Tuesday, February 21, 2006

Ike Palacios recalls Iraq roadside blasts

The first time his vehicle was hit in a roadside bombing in Iraq, 46-year-old Ike Palacios thought that he would die. But he survived, and was thankful for it.

The second time his vehicle convoy was attacked, he uttered, "This is the end."

But no. He only got injured, hospitalized, and got back to his usual duties as roadside patrol personnel.

"I sustained neck injuries. I suffered from bad headache, and pain in the back. But I'm alive," said Palacios, smiling, in a recent interview.

"We were in a convoy. The car behind us and in front of us got hit. Although we're not directly hit, we all got injured in the truck," he said.

The incident happened on a special date, Oct. 16, 2005, the birthday of his father.

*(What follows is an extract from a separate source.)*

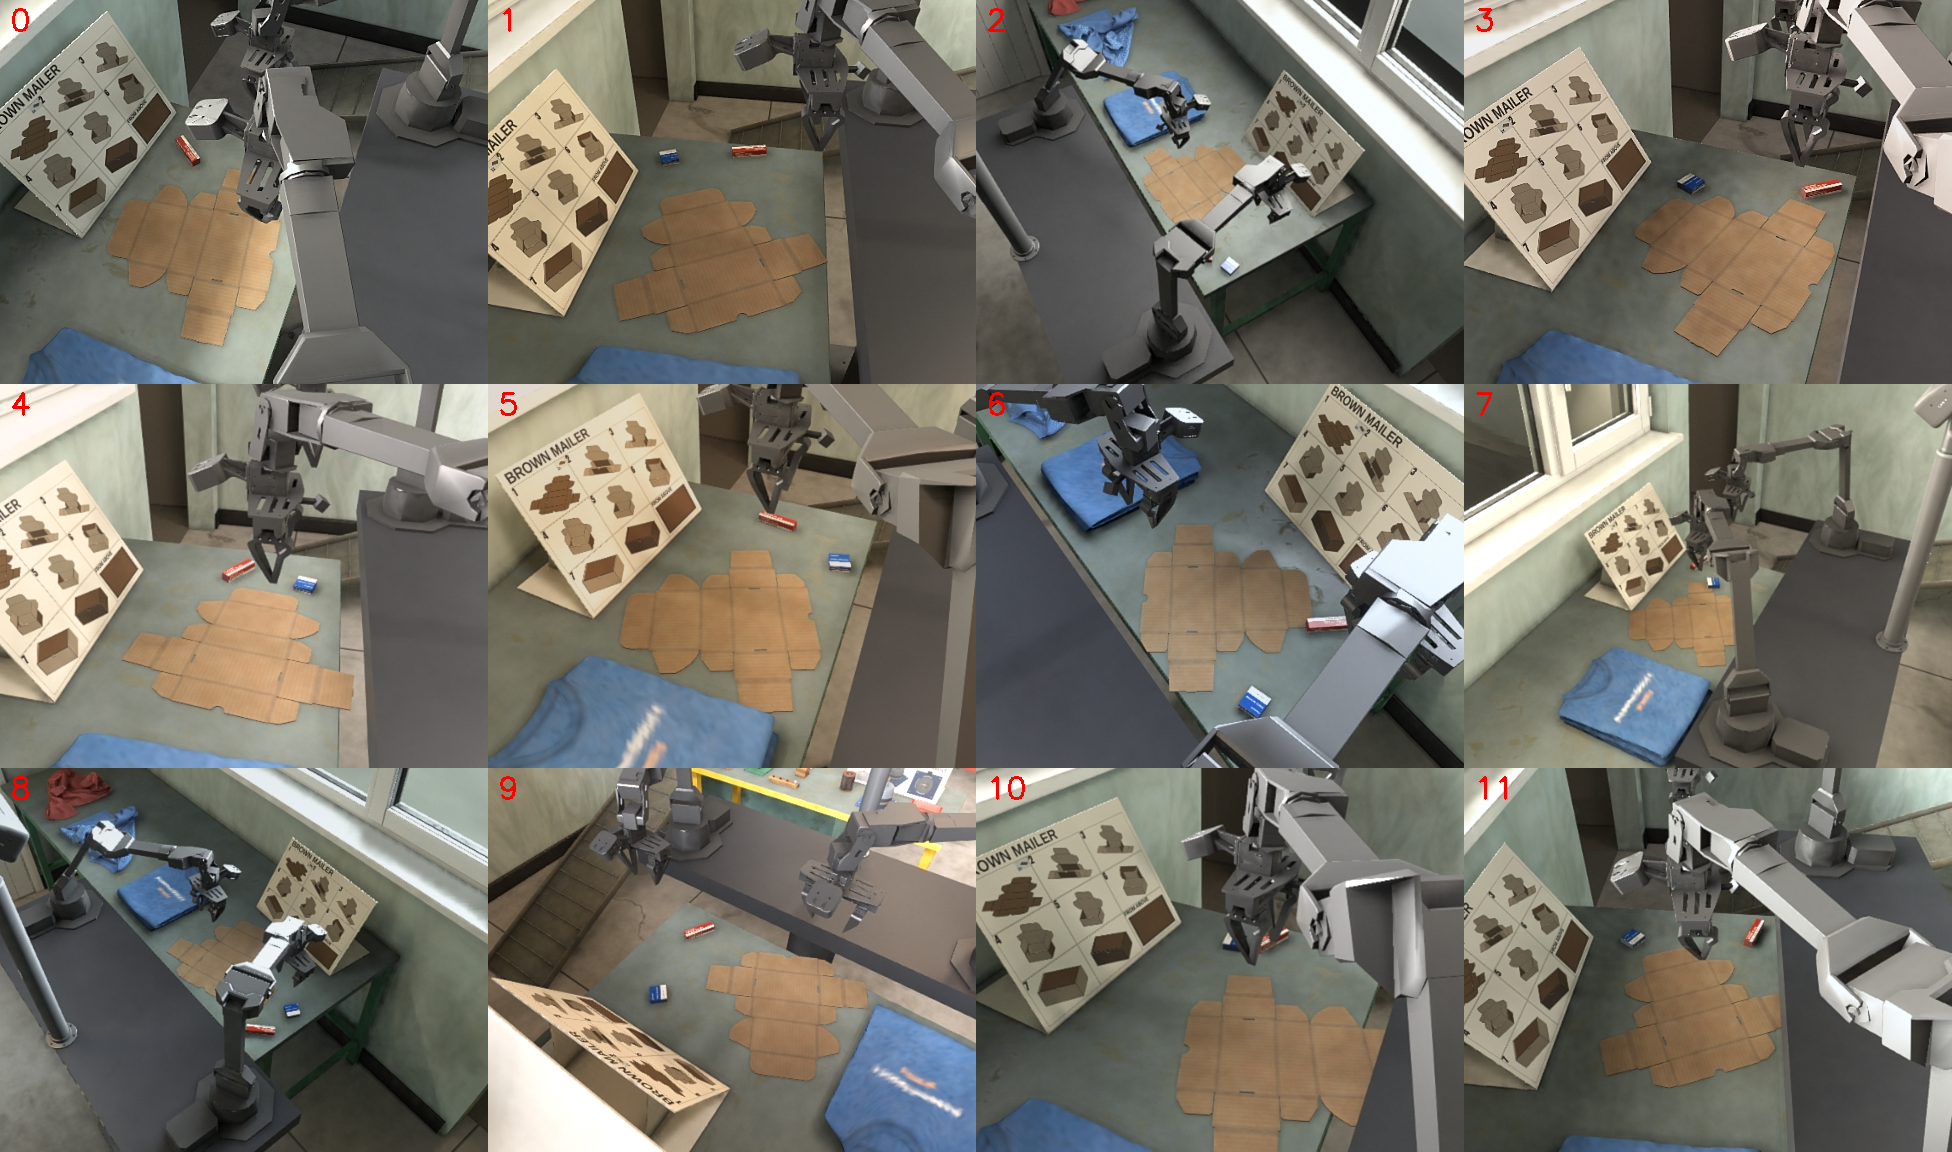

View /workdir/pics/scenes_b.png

"I really thought it's my end but I've been lucky. I thank God for that and the prayers of many people," he said.

Palacios and other members of the Echo Company are back on Saipan after a year of duty in Iraq.

Palacios is an Army Reservist who was called by the U.S. military last year to serve in the war-stricken country.

Palacios said he experienced at least seven road bombings while patrolling villages in Iraq.

"But after my two incidents, I lost my fear. I believe that if it's your time, it's your time. I realized that it's not my time yet," he said.

Life in Iraq was quite hard, especially with his kind of assignment as truck patrol personnel.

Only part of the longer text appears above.